La charité
Publié : mer. 13 sept. 2023, 23:11
I - La charité est essentiellement un amour pour Dieu, le vrai Dieu, le Dieu de la foi théologale.
Être chrétien en acte, c’est « aimer Dieu de tout son cœur, de toute son âme, de tout son esprit, de toute sa force ». C’est accomplir le premier commandement de la Loi.
Ce qu’ici-bas tous doivent faire, mais ne font que les saints, c’est de se ruer sur le Christ, pour l’étreindre de tout notre cœur, afin de nous blottir en son Sacré-Cœur, duquel nous recevons la grâce du salut, la grâce d’aimer Dieu pour Dieu infiniment aimable.
II - L’amour pour le prochain ne relève de la charité qu’autant que le prochain soit aimé en Dieu et pour Dieu.
Aimé en Dieu, en tant que nous n’aimons le prochain de charité qu’en étant nous-mêmes en état de grâce habituelle et sanctifiante, donc en tant qu’aimant Dieu de charité, charité par laquelle nous sommes en Christ et ainsi en Dieu. Aimé pour Dieu, en tant que l’objet-même de l’amour de charité pour le prochain est de le vouloir vivre et mourir en Christ, et ainsi en Dieu, le Père agissant par son Fils en l’Esprit afin qu’en l’Esprit par le Fils tous fassent retour au Père, « de qui tout vient et vers qui nous allons ».
Parce que l’essence-même de la charité est d’aimer Dieu, aimer le prochain de charité est l’aimer ou le vouloir pour Dieu : c’est vouloir qu’il aime Dieu, le vrai Dieu, le Dieu de la foi théologale ; l’aimant d’un amour spécifié par la foi en l’espérant sans relâche.
D’où quatre conséquences.
D’une, que si celui qui n’aime pas son prochain n’aime pas Dieu (cf. I Jn. IV, 20), ce n’est pas qu’il faille aimer le prochain pour aimer Dieu, mais parce qu’on ne peut aimer Dieu sans vouloir que le prochain l’aime, et que là est l’amour de charité pour le prochain.

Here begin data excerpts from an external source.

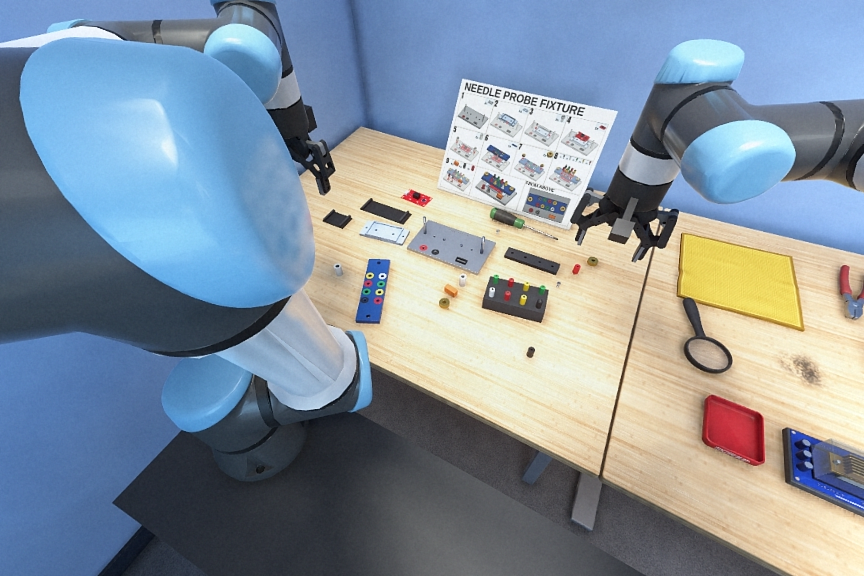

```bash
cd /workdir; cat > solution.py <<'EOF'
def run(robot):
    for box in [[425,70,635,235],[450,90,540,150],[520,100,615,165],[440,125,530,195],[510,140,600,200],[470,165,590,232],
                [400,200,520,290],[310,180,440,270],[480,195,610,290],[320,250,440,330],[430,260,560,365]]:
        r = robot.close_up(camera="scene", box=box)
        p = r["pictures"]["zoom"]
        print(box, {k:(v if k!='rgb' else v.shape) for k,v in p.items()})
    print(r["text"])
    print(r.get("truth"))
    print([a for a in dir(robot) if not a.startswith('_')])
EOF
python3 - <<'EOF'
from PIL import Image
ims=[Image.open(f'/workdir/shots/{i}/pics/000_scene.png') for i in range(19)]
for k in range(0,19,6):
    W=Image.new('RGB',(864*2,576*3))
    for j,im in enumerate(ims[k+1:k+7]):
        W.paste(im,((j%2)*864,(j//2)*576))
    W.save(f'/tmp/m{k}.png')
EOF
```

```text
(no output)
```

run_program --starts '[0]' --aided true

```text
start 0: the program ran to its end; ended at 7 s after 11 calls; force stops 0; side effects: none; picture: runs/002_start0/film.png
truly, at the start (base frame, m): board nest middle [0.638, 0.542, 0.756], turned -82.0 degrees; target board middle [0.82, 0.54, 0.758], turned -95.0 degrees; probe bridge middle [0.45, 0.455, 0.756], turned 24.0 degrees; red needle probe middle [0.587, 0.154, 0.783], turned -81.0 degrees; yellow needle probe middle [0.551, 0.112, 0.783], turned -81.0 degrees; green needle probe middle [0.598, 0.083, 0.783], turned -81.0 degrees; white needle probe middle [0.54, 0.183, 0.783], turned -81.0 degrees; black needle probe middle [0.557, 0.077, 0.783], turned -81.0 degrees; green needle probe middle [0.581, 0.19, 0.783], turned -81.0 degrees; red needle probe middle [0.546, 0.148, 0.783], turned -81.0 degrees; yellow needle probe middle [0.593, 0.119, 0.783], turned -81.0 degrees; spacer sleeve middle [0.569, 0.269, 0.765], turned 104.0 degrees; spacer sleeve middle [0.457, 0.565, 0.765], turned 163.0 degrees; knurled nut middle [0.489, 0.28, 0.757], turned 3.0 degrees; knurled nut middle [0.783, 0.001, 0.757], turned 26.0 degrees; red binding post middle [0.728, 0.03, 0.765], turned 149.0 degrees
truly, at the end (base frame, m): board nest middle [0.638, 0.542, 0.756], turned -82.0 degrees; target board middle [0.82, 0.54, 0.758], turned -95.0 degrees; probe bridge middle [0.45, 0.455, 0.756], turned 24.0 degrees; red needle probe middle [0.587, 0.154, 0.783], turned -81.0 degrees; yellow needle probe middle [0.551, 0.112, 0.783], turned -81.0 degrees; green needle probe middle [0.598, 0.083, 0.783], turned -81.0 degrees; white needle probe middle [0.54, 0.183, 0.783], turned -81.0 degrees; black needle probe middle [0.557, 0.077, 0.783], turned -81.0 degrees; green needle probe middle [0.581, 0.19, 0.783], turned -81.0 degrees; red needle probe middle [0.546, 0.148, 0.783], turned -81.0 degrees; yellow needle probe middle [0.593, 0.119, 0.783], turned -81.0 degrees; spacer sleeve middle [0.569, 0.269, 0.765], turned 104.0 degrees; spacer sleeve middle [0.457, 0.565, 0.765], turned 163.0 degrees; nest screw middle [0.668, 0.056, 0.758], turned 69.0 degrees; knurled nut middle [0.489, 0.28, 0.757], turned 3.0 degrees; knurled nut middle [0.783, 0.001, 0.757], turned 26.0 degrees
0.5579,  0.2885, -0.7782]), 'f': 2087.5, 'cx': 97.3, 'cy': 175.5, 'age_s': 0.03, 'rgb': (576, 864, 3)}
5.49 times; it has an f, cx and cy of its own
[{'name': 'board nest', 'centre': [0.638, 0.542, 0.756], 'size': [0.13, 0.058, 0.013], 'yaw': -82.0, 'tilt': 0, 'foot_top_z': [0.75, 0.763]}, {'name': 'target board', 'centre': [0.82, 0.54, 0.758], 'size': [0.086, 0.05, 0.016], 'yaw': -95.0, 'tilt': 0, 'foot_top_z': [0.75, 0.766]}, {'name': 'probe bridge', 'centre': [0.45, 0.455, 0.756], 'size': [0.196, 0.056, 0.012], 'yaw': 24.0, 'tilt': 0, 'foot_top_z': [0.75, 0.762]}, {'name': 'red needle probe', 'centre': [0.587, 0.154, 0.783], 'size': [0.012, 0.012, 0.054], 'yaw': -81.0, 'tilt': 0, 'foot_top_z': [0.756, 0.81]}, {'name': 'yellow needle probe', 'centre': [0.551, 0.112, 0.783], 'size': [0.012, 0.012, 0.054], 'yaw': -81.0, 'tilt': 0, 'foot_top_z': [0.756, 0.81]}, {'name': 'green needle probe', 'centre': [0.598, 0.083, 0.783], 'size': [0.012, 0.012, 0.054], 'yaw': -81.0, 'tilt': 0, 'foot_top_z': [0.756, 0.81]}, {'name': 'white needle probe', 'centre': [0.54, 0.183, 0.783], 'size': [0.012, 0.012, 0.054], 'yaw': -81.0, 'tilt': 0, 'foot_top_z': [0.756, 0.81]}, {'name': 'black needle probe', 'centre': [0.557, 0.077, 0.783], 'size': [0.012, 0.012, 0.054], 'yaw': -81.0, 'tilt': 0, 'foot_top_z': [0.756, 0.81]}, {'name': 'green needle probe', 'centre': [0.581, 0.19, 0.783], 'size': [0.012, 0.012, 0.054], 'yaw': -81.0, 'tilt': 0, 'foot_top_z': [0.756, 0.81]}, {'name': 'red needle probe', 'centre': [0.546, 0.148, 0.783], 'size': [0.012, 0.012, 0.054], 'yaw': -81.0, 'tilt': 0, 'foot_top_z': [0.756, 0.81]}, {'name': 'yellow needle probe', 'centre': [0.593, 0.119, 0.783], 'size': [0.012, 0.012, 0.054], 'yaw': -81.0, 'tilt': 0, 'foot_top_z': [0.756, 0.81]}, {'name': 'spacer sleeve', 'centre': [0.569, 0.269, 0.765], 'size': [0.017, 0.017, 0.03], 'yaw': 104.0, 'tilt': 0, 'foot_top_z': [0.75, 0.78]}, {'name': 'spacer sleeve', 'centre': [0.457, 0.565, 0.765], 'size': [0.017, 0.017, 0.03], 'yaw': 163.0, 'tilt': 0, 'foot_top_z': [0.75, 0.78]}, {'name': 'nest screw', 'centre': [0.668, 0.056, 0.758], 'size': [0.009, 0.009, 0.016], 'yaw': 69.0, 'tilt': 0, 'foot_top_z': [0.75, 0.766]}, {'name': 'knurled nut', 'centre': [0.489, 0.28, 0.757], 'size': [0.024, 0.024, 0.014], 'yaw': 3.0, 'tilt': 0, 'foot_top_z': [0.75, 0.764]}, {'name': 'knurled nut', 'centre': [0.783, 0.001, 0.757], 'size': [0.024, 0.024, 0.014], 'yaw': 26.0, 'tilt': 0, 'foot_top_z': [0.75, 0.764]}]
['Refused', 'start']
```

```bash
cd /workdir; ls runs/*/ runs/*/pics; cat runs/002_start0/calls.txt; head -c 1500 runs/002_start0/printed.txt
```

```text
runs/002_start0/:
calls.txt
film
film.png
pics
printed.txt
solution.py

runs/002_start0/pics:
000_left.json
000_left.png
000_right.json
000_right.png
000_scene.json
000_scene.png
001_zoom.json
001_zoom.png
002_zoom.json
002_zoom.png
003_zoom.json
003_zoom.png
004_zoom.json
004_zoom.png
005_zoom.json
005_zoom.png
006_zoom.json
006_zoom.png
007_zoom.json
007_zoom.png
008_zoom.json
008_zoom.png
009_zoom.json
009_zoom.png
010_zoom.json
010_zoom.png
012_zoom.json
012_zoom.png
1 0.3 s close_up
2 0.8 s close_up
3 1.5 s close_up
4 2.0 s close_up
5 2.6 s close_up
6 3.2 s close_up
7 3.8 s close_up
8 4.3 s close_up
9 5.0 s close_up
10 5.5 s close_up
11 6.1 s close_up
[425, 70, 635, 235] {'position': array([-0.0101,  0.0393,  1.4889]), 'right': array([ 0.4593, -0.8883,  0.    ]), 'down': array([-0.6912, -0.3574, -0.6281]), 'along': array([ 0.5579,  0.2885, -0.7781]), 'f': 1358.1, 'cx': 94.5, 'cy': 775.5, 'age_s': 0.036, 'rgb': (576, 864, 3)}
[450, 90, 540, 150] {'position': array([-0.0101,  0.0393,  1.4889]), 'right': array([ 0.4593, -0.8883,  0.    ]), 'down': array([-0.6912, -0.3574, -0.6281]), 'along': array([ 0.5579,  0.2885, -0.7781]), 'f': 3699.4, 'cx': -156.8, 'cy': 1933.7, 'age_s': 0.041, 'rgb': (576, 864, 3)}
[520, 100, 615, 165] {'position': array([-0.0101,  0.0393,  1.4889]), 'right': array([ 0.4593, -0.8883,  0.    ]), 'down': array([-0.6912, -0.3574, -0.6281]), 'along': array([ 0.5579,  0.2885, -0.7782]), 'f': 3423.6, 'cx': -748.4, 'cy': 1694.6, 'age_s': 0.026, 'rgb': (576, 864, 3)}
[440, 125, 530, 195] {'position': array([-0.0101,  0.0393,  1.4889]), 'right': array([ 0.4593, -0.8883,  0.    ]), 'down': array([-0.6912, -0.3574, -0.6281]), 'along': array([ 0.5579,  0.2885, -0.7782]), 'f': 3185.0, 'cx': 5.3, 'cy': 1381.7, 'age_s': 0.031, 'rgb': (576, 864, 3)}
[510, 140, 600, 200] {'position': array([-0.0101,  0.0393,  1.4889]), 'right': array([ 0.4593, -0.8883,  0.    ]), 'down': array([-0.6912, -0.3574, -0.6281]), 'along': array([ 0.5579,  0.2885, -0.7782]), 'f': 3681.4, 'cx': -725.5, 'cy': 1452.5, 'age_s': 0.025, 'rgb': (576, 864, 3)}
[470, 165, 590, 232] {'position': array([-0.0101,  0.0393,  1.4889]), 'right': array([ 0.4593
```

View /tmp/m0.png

De deux, que l’amour pour le prochain n’est un amour de charité qu’articulé à l’amour pour Dieu, le vrai Dieu, le Dieu de la foi théologale. Du côté de celui qui aime, pour autant qu’il aime Dieu, et aime le prochain par amour du Christ auquel le prochain s’ordonne, soit comme membre de son Corps mystique, soit comme appelé à l’être.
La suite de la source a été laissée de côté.